Mayotte est peut-être le futur qui attend la métropole française.

Guerre chiffrée

Ce qui frappe en premier lieu lorsqu’on veut dresser le constat le plus juste qui soit sur Mayotte, c’est la dissonance profonde entre les chiffres officiels de la population et la réalité vécue (et subie) par les mahorais et les forces de l’ordre.D’après l’INSEE, ce sont donc près de 279 500 habitants qui peuplaient Mayotte en 2020. Ces chiffres prennent donc en compte les (vrais) mahorais, nés en France (sur le sol de Mayotte) d’au moins un parent français, ainsi que ceux ayant acquis ou obtenu plus tard la nationalité française. Sauf que, près de 300 000 étrangers et délinquants sans papiers peuplent également les deux îles composant Mayotte, ramenant ainsi la population aux environs de 500 000. Si l’on découpe le gâteau en trois parts, cela représenterait 150 000 français, 150 000 étrangers en situation régulière, et 150 000 étrangers en situation irrégulière.
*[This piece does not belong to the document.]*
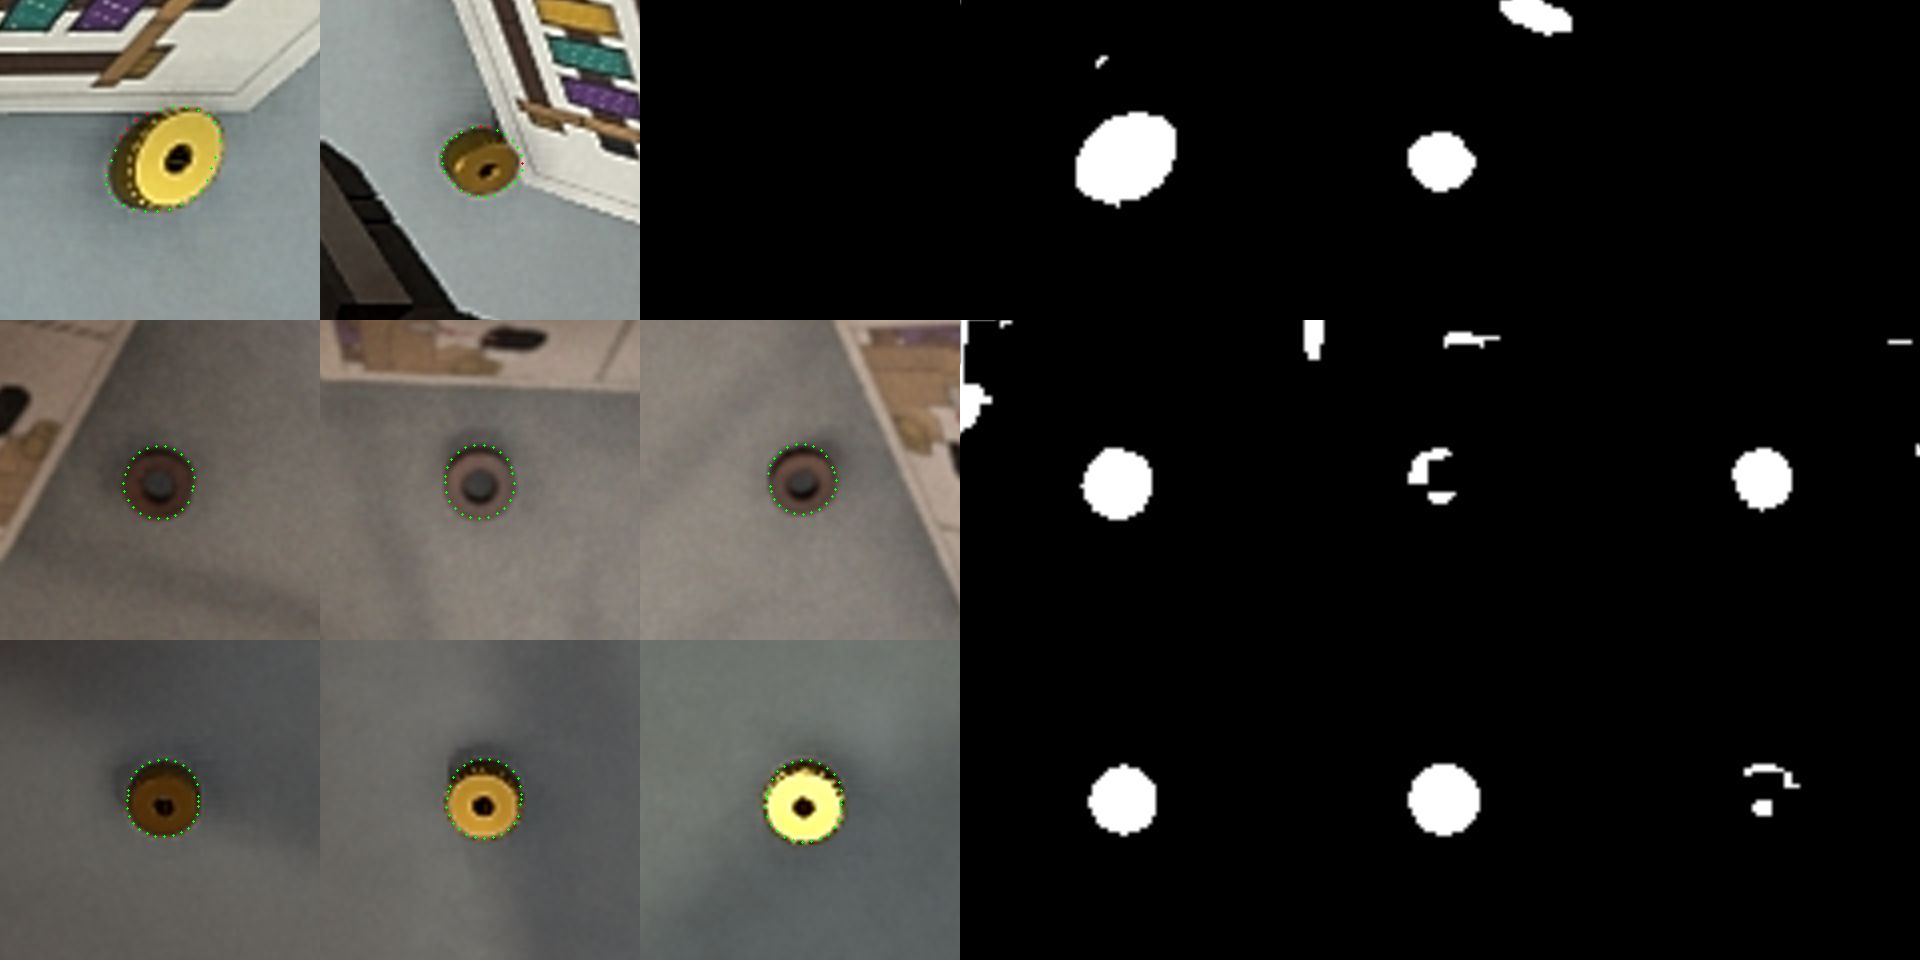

En somme, seul un habitant de Mayotte sur trois est français.Des chiffres que tous, policiers, gendarmes, soignants, instituteurs, administratifs, constatent et qui sont pourtant peu connus de la métropole et des radars de l’INSEE. Pour l’ancien Secrétaire Général à l’immigration de Nicolas Sarkozy, Patrick Stefanini, il ne se passe d’ailleurs « pas un jour sans l’arrivée d’un bateau kwassa kwassa » chargé de migrants à Mayotte.

Guerre dans le Mozambique

Culturellement, à Mayotte, rien ne distingue les Mahorais des Comoriens. Ce qui les distingue, ce sont les papiers, la nationalité française, et les droits accordés, mais aussi, le rapport à la violence et à la morale. Il faut dire qu’à Mayotte, ce ne sont pas les mahorais qui dépouillent les touristes à coups de machette.Les agressions avec cette arme sont devenues un sport national dans l’archipel. Rencontré sur place par l’un de nos journalistes, un militaire du GIGN mahorais nous raconte sa première interpellation : « j’ai dû me rendre sur une plage où avait eu lieu une agression pour récuperer des cadavres d’adolescents découpés à la machette ». Dépouillements de touristes dans les zones de randonnées, vols d’affaires au bord de la mer où les baigneurs sont obligés de laisser leurs affaires regroupées près les unes des autres auprès des rares restaurants littoraux, vols à l’arraché dans les rues, rodéos sauvages… un quotidien proche de l’imaginaire que l’on peut se faire d’une guerre civile et que nous racontent chiffres à l’appui les militaires et forces de l’ordre présents.